Peter U. Feig, MD, Karos’ Chief Medical Officer, commented, "Karos is dedicated to discovering and developing novel therapies that address the role of dysregulated peripheral serotonin seen in diseases associated with tissue fibrosis and inflammation. With PAH as our lead disease target, we are also advancing programs in pulmonary fibrosis unrelated to PAH, other diseases associated with fibrosis, and carcinoid syndrome. Our goal is to have proof-of-concept studies in two or more indications in 2017."
About KAR5585
KAR5585 is designed to selectively modulate peripheral serotonin biosynthesis, reducing disease-related vascular remodeling, vasoconstriction, and inflammation. Discovered at Karos, KAR5585 has been shown in preclinical studies to reduce vascular remodeling and vascular occlusions in a dose-dependent manner when used for treatment or prevention of the disease pathophysiology in in vivo models of PAH.

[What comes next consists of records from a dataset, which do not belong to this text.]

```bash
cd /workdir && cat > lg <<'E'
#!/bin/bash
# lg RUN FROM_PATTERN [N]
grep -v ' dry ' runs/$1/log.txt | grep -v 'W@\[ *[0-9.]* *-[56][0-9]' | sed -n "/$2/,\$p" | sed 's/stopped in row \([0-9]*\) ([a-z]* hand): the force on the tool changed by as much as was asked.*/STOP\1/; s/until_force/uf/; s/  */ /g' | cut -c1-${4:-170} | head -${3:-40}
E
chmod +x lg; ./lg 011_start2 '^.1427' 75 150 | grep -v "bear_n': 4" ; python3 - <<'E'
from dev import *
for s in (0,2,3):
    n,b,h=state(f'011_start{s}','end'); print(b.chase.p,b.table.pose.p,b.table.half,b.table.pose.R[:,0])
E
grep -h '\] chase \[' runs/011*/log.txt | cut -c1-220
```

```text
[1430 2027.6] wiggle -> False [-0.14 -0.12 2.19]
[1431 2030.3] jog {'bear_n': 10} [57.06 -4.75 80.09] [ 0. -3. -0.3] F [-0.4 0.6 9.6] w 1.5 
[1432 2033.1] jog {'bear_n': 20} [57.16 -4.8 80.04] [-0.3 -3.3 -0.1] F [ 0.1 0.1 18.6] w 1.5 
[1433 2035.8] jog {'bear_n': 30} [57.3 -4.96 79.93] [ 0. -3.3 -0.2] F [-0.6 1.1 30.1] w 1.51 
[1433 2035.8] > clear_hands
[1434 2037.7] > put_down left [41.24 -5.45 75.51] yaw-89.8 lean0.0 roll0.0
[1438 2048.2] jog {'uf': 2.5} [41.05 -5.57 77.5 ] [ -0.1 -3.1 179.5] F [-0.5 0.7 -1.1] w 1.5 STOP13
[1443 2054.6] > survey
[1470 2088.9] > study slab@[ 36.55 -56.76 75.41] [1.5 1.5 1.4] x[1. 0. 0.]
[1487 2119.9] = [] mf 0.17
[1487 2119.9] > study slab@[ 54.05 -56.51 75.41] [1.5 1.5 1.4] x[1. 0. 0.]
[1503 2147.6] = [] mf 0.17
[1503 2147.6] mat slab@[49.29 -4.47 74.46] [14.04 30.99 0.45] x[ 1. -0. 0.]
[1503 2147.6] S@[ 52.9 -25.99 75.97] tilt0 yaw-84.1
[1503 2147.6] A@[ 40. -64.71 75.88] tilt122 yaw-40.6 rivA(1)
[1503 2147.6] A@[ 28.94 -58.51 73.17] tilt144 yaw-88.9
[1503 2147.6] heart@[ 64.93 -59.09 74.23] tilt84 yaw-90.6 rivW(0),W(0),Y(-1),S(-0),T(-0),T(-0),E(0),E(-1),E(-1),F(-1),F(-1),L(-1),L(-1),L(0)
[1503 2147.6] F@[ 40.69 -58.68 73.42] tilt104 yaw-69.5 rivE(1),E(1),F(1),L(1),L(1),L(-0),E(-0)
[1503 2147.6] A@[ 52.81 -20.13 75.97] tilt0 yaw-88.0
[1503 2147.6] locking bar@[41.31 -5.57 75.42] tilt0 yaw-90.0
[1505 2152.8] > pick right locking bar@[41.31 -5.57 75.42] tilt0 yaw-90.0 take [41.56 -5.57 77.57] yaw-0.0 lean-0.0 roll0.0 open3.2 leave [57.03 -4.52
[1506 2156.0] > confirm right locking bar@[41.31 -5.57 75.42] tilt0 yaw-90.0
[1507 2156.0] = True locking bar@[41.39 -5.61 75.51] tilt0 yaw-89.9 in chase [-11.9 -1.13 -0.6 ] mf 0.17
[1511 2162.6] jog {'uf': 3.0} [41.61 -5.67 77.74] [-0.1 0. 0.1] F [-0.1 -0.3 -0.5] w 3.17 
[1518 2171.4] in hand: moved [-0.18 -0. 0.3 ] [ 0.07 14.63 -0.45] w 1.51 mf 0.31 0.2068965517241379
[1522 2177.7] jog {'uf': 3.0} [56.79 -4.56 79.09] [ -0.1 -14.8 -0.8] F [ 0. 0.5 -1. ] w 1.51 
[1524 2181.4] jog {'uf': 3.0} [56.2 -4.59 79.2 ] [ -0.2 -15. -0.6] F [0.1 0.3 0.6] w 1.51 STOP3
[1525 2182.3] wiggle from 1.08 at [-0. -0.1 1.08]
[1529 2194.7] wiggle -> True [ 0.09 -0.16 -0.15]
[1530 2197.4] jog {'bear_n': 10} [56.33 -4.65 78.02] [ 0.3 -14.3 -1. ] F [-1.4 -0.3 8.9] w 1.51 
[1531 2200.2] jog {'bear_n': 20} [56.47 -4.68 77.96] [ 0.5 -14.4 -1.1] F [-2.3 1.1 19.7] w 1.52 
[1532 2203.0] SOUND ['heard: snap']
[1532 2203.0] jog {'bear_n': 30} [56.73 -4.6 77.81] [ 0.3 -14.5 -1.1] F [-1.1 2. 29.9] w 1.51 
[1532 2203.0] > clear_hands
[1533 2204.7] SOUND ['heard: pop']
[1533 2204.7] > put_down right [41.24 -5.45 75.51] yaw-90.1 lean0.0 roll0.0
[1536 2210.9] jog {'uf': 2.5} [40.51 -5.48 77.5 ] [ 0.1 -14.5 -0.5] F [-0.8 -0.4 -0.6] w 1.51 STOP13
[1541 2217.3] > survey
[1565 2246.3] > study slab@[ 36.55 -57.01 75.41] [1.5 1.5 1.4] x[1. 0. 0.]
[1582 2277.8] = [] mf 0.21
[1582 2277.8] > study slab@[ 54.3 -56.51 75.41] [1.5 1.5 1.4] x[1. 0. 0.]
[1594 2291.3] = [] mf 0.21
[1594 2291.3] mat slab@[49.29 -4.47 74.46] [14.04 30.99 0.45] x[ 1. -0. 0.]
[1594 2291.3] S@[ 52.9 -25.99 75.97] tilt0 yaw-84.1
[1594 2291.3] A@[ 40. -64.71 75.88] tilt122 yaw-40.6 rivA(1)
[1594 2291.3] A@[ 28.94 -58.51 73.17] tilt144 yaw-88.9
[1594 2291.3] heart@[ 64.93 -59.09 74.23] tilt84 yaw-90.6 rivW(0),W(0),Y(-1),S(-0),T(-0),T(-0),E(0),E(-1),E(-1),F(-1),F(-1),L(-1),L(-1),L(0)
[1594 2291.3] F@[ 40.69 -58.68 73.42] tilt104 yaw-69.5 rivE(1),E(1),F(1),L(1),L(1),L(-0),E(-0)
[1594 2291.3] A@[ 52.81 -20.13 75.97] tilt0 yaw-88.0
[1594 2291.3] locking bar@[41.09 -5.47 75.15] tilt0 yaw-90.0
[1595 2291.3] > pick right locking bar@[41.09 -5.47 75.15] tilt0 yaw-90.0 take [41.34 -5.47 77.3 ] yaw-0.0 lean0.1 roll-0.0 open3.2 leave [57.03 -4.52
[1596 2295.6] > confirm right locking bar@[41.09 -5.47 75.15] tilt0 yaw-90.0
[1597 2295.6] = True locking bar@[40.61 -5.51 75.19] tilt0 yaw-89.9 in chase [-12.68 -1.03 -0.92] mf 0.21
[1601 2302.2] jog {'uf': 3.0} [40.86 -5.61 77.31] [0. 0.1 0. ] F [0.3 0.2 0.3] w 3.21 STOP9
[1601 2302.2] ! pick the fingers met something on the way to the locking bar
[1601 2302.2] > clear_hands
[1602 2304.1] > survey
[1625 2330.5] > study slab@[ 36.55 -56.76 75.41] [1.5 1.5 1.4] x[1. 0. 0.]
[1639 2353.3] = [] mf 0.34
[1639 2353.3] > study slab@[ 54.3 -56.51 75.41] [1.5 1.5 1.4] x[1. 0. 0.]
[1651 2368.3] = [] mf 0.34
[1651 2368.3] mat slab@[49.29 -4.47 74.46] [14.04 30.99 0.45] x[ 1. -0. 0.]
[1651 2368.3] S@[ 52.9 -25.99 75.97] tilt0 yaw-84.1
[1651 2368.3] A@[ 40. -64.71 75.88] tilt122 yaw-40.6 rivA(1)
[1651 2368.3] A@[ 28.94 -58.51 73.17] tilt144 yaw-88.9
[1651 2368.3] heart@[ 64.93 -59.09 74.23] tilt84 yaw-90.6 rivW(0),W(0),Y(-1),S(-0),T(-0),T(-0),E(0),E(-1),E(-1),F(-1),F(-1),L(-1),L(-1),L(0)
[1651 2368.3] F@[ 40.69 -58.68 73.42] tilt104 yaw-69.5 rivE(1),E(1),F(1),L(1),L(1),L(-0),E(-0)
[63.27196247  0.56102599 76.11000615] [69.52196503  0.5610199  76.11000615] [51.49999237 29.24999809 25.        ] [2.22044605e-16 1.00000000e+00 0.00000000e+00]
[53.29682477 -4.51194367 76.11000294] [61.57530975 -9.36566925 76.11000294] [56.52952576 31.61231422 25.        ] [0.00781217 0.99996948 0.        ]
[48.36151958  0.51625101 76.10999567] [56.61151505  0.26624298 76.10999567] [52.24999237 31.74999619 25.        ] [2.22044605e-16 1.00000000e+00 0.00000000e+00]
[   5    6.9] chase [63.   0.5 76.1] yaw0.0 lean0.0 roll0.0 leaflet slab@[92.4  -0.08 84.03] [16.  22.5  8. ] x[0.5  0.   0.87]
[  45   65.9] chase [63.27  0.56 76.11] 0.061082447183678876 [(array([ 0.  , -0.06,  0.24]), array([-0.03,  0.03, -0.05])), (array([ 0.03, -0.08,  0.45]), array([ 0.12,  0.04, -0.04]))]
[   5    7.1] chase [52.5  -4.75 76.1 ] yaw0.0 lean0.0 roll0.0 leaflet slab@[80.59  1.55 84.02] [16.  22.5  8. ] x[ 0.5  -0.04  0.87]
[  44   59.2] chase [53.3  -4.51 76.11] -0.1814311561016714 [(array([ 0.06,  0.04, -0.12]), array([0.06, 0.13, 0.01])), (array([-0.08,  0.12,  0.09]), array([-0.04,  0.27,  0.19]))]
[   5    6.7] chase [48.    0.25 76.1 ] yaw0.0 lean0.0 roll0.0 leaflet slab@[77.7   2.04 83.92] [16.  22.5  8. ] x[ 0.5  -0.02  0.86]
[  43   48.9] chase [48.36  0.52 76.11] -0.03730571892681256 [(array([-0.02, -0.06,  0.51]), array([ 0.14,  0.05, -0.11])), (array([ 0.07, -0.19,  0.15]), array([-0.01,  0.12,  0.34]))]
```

KAR5585 delivered orally either in a preventive or in a therapeutic modality, reduced pulmonary arterial hypertension in the preclinical models. KAR5585 also has been studied in preclinical models in combination with agents currently used as standard-of-care (SOC) therapies for PAH, demonstrating substantial lowering of pulmonary arterial hypertension and improvement of pulmonary arterial remodeling both as compared to SOC treatments and in conjunction with those treatments,
The ongoing first-in-human Phase 1 clinical program for KAR5585, expected to enroll a total of 120 healthy volunteers, is designed to evaluate safety and tolerability as primary endpoints and measure biomarkers as proof of mechanism.
Following completion of both single and multiple dose ascending portions of the Phase 1 study, Karos expects to initiate a double-blind, randomized Phase 2 trial. In October 2015 Karos received U.S. FDA Orphan Disease Designation for KAR5585 in PAH.